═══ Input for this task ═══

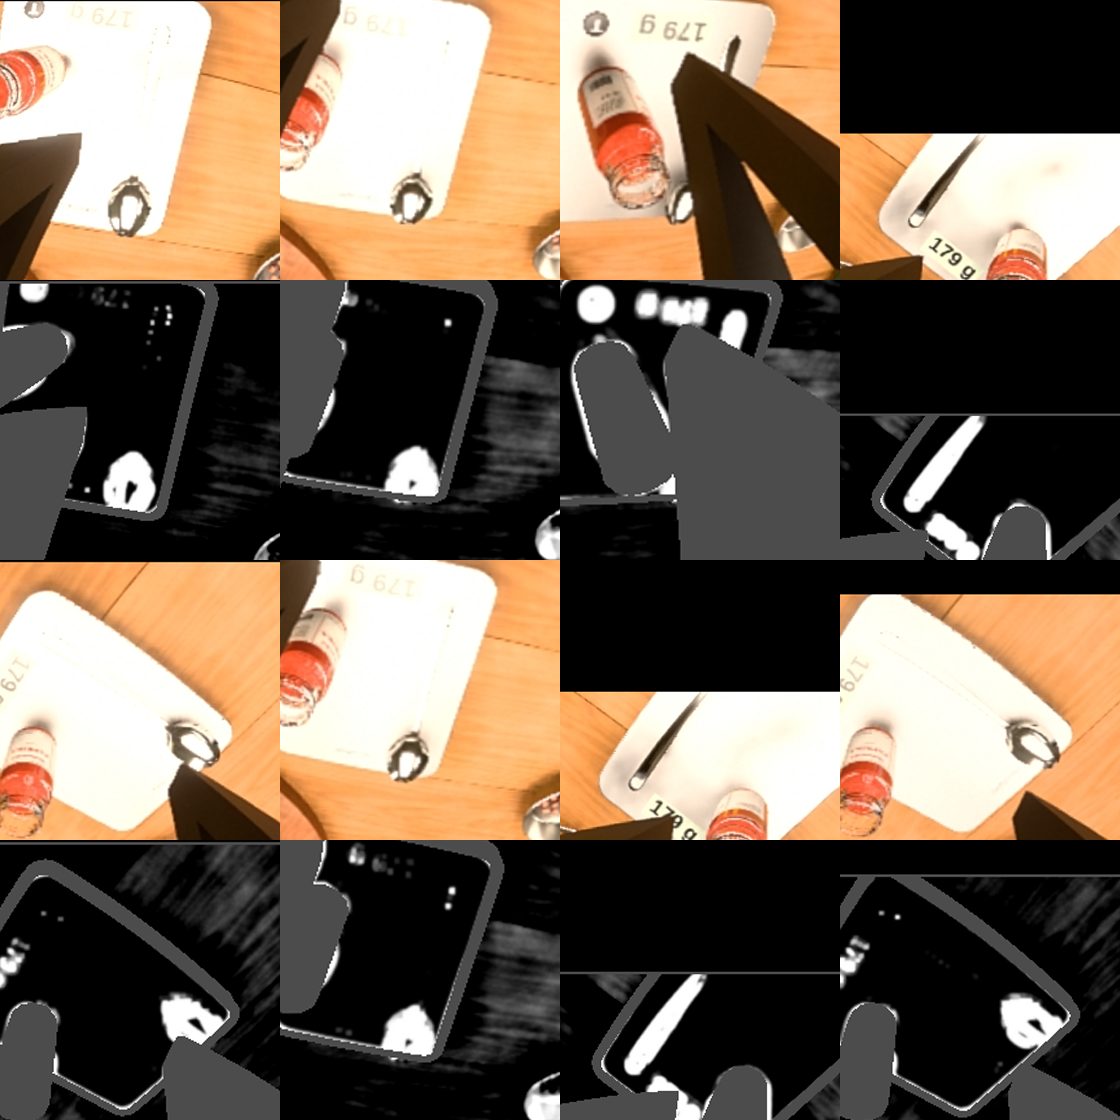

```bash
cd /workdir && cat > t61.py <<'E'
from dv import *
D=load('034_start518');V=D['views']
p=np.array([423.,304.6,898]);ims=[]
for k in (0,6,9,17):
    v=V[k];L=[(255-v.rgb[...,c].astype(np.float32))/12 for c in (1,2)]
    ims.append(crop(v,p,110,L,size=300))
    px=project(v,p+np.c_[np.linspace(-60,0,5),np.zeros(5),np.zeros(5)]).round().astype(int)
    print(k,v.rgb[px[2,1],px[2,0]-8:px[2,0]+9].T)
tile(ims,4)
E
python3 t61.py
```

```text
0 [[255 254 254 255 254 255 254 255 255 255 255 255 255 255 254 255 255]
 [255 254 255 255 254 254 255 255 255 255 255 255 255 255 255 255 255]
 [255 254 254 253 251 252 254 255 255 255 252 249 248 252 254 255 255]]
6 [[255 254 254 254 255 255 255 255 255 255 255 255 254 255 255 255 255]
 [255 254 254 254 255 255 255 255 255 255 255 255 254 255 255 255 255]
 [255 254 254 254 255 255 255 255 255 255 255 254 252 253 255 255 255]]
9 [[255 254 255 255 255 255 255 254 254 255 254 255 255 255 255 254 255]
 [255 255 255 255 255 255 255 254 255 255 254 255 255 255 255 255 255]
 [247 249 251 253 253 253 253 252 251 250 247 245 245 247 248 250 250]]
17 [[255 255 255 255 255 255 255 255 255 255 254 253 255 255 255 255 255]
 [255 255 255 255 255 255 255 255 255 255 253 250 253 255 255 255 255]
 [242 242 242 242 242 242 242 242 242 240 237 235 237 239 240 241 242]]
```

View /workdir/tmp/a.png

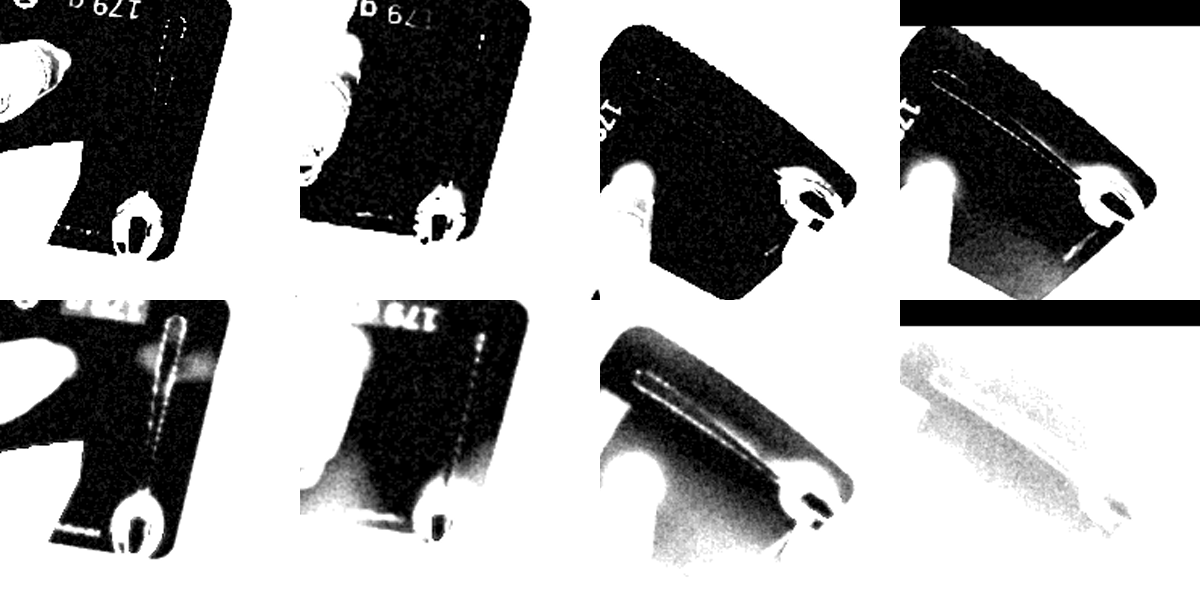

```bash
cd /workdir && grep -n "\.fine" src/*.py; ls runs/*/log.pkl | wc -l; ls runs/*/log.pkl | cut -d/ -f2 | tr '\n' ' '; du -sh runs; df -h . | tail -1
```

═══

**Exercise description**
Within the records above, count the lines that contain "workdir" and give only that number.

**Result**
3